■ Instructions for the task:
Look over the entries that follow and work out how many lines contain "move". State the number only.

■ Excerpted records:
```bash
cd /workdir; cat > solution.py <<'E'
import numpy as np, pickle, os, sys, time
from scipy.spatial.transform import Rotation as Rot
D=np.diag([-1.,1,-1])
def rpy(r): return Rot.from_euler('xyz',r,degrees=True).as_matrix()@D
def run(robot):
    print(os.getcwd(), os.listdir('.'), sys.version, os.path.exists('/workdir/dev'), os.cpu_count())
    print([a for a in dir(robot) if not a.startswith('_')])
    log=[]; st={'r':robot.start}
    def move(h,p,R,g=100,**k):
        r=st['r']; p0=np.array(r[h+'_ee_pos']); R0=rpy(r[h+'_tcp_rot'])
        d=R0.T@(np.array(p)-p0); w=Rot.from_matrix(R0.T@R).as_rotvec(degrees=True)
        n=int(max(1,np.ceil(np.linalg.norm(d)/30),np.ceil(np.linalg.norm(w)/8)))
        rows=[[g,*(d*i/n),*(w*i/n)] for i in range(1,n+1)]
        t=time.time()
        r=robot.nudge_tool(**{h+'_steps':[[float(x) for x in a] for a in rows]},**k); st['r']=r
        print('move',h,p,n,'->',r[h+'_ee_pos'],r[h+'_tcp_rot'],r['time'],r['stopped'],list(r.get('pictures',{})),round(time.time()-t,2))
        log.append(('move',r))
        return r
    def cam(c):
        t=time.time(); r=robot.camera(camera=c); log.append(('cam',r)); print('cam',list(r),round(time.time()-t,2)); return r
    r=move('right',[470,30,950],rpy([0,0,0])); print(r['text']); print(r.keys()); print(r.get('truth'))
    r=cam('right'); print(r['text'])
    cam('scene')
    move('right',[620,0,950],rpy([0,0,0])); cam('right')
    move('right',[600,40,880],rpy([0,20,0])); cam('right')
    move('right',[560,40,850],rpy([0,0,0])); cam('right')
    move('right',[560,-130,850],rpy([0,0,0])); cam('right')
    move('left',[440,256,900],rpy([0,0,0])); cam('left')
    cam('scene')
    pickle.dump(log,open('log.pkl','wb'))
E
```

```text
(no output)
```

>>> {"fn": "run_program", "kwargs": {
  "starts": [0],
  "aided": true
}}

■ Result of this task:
9